In the Guardian on Saturday there was a letter signed by seven academics, which started with the claim:
[I]n the UK there has been only limited opportunity for public debate on Iraq.Between them the signatories combine much legal expertise and so may be expected to have some training in the precision of meanings. Did none of the seven hesitate before agreeing his signature to a letter containing this preposterous statement? The substance of their letter is the call for an independent inquiry into the legality and the conduct of the Iraq war, and the actions of coalition forces during the occupation. I'd think it likely that one should construe 'public debate on Iraq' in the quoted claim as carrying a hidden ending something like this: 'which comes to the right kind of conclusion'.

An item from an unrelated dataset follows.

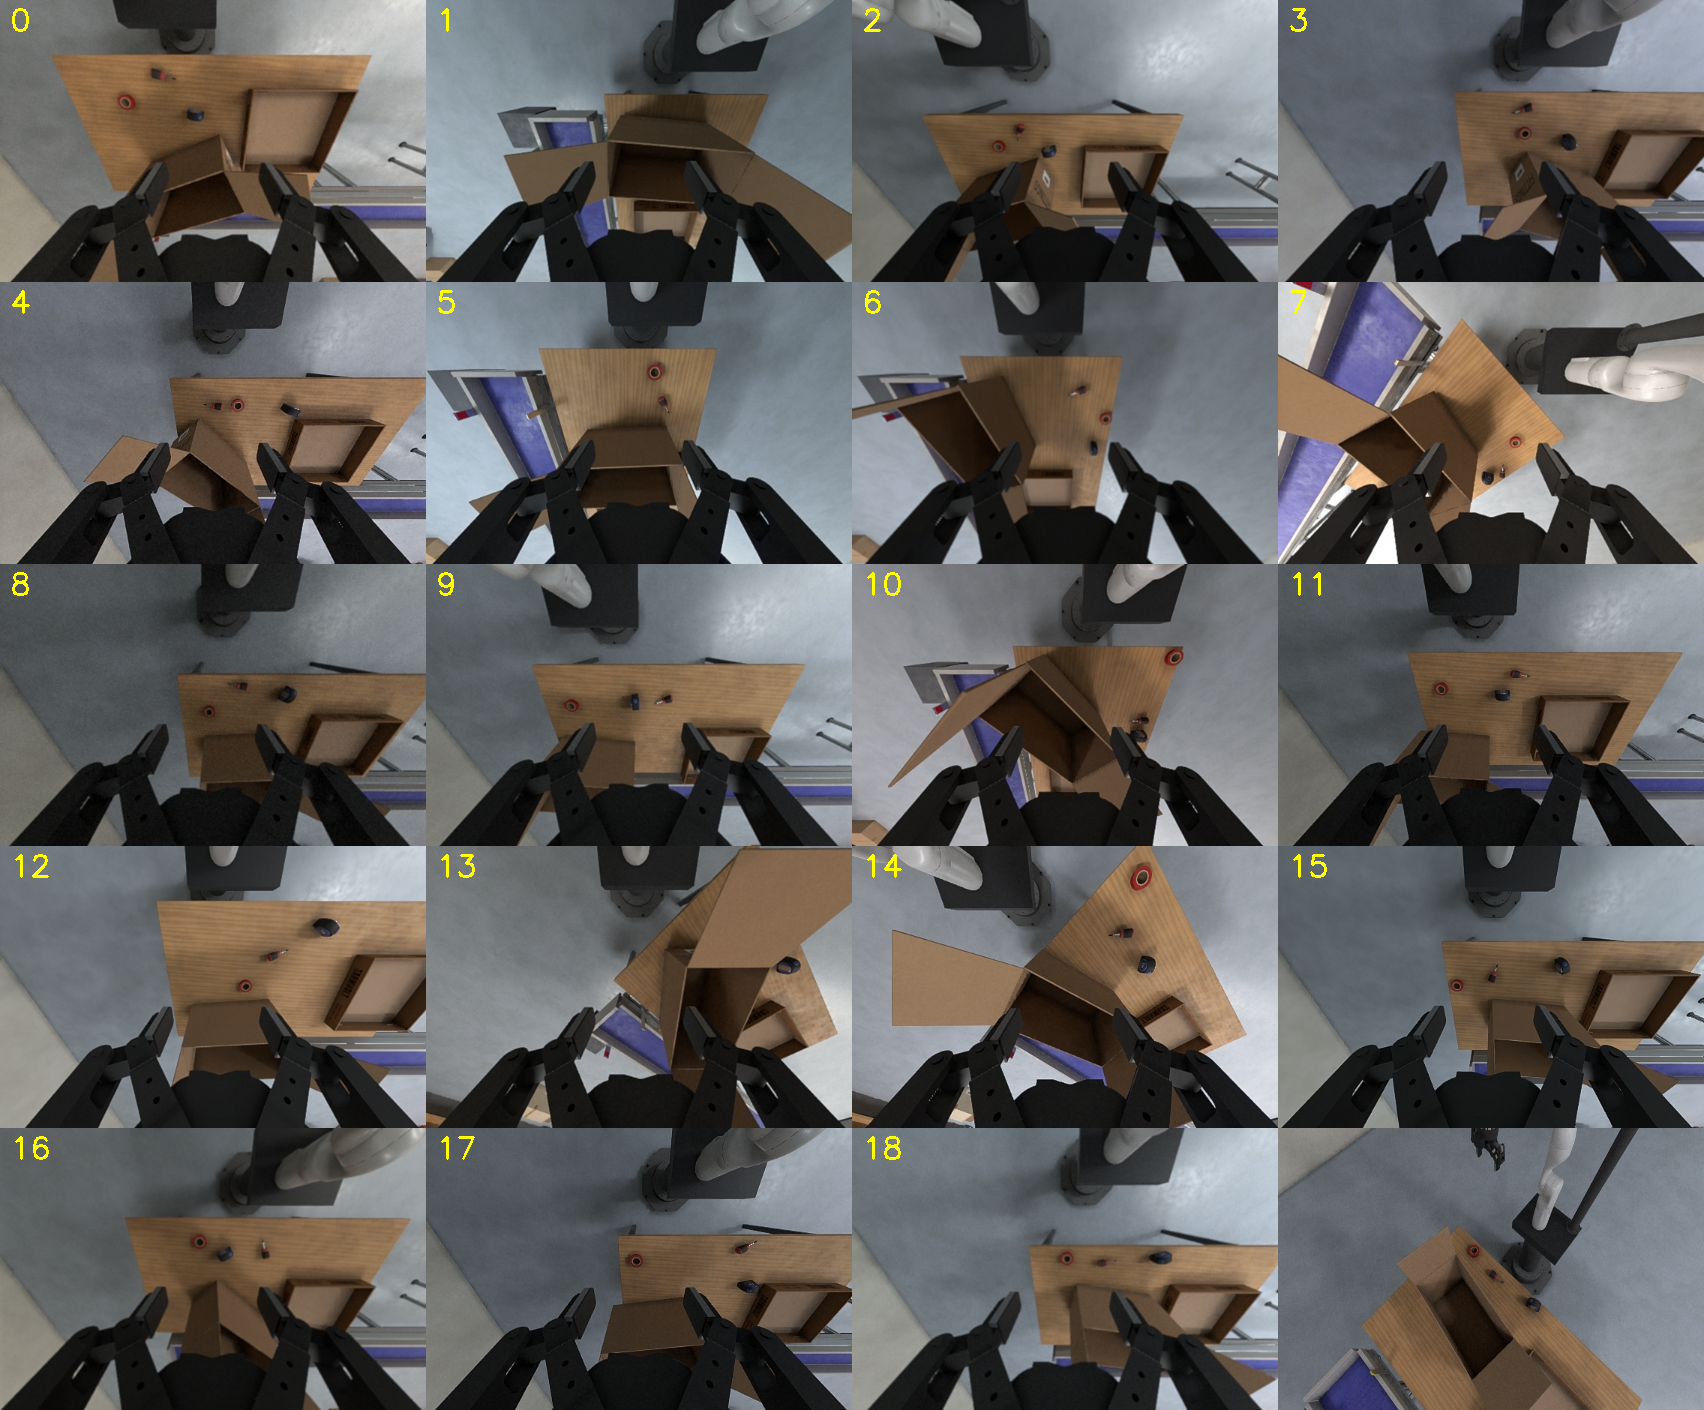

In a letter to the Daily Telegraph on the same day, another academic wrote:
Toppling Saddam was not a matter of the wrong intelligence. The point of the war was to state boldly - as only wars can - that America, and the allies it could muster, were prepared to wage war on the basis of flimsy evidence... [T]he war was deliberately the product of weak intelligence, rather than the unfortunate by-product of it.The writer's subject is politics. So if this was the point of the war, Bush and Co must have been thinking all along, 'Jeez, I hope no WMD turn up', and they must be rejoicing at the flak they've been taking because none have.
Only letters to the press. Only letters to the press. But then this is only a blogpost.